Die Umwandlung der Firma in eine Aktiegesellschaft 1931 mit Tomáš Baťa in leitender Position als Verwaltungsratsvorsitzenden brachte Jan Antonín an die Spitze der Gesellschaft, ohne dass seine Kompetenzen klar abgegrenzt worden wären. Nach dem Tod von Tomáš († 12. 7. 1932) und der Abwicklung des anschließenden Erbverfahrens auf Grundlage eines unklar formulierten Testaments änderte sich Jans Situation radikal. Jan Antonín zahlte die Familienangehörigen aus, beglich dem Staat die Erbschaftssteuer und wurde zum Hauptaktionär des Baťa-Konzerns, der bis 1945 als GmbH in Familienhand blieb. Im Sinne des Bruders und gemeinsam mit dessen vertrautesten Mitarbeitern, den Direktoren Josef Hlavnička und Hugo Vavrečka, setzte er die Politik und Strategie des Konzerns erfolgreich um, besonders was das Maschienbau-, chemische und Bauprogramm betraf. Per Flugzeug bereiste er Europa Afrika, Asien und Amerika (1937) und erhielt von der Technischen Hochschule Dr. Edvard Beneš in Brünn die Ehrendoktorwürde in Ingenieurswissenschaften (1938). Immer öfter musste er sich den Herausforderungen der konfliktreichen zweiten Hälfte der dreißiger Jahre stellen, sei es in Form seines Engagements in der sudetendeutschen Frage, der 1938 öffentlich diskutierten Präsidentschaftskandidatur oder in der scharf medialisierten Verteidigung von Präsident Edvard Beneš und der Politik der Zweiten Republik nach dem Münchner Abkommen.
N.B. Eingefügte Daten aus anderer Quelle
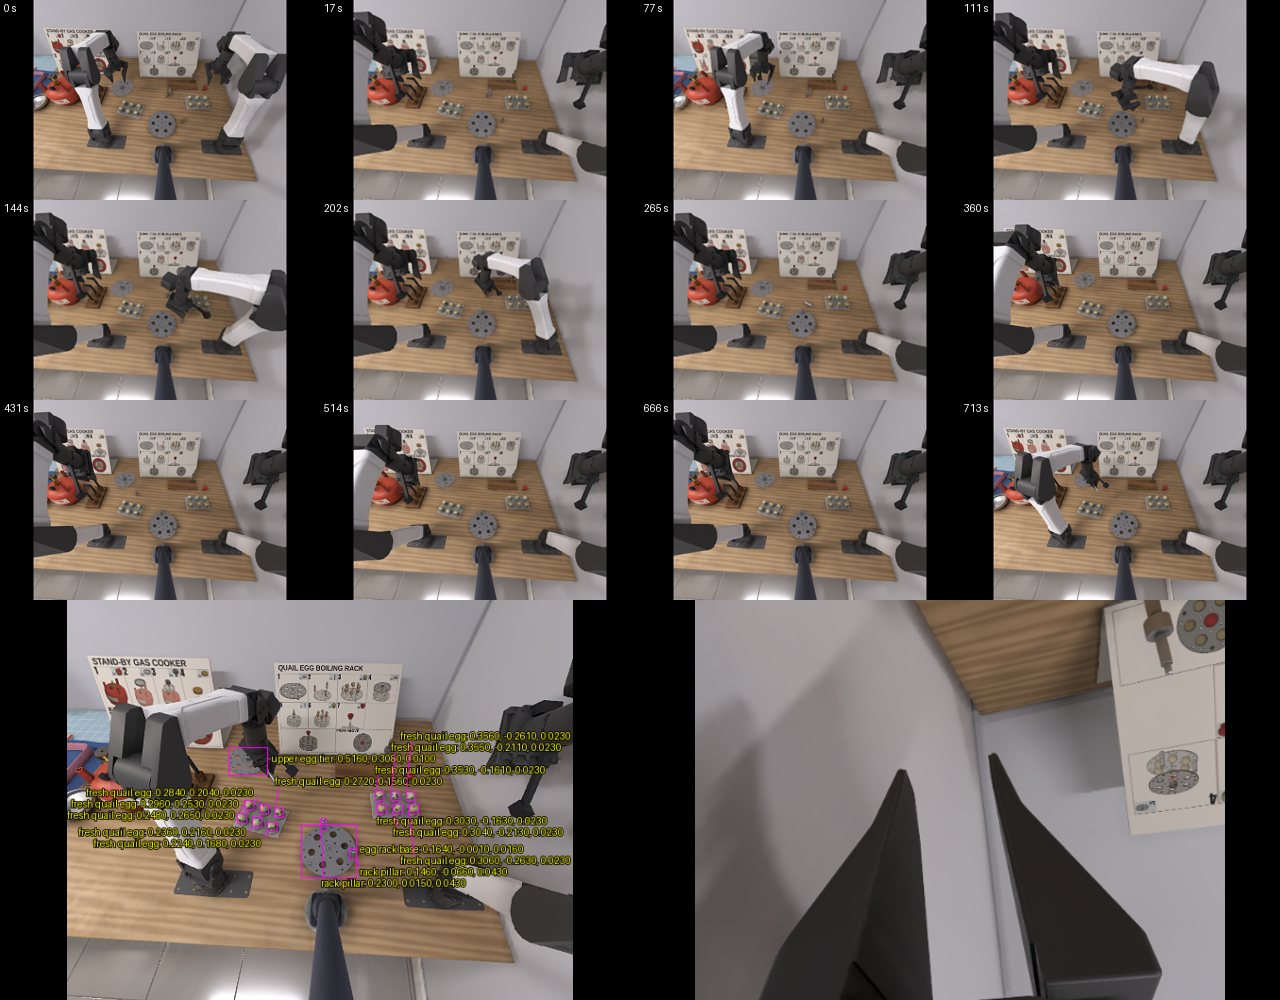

Die Vorkriegssympathie zur tschechischen radialen Rechten, seine vorübergehende Verhaftung durch die Gestapo während der Annexion des Sudetenlandes Mitte November 1938, die wahrscheinlich erzwungene persönliche Begegnung mit Hermann Göring, der endgültige Weggang aus dem Protektorat Böhmen und Mähren im Mai 1939 in die USA (1939) und anschließend nach Brasilien (1940) und seine reservierte Haltung zu Benešs Exilpolitik erschwerten Baťas Nachkriegsposition, besonders als er im Mai 1947 in Abwesenheit zu 15 Jahren schwerer Haft, dem Verlust der Bürgerrechte und der Beschlagnahme seines gesamten tschechoslowakischen Besitzes verurteilt wurde. Sowohl bei seinen tschechoslowakischen und europäischen Aktivitäten in der Nachkriegszeit als auch in den sich zwanzig Jahre lang hinziehenden Rechtsstreitigkeiten mit Tomášs Sohn Tomáš Jan (1914-2008) wurde Jan Antonín dadurch ausgeschaltet, dass er in den Schwarzen Listen der Alliierten erfasst war (seit 1940). Der einstige Schuhkönig wurde um jeglichen Besitz außerhalb Brasiliens gebracht, wo er mehrere Firmen und sogar Baťa-Satellitenstädte gründete (als die lebensfähigsten erwiesen sich die Standorte Batatuba, 1941, Mariapolis 1942, Bataguassu 1943 und Batayporã 1953). Jan Antonín Baťa war auch literarisch tätig. Seine Bibliographie zählt eine Reihe Zeitungsartikel, theoretische und programmatische Schriften und Bücher einschließlich umfangreicher Memoiren, die in den letzten Jahren aus seinem Nachlass herausgegeben wurden. Im Familiennachlass von Jans Erben sind auch seine Versuche als Dichter erhalten geblieben. Jan Antonín Baťa starb am 23. 8. 1965 in São Paulo, erst zur Jahrtausendwende wurde er nach und nach rehabilitiert. Im Familienbund mit seiner Frau Marie wurden ihm fünf Kinder geboren.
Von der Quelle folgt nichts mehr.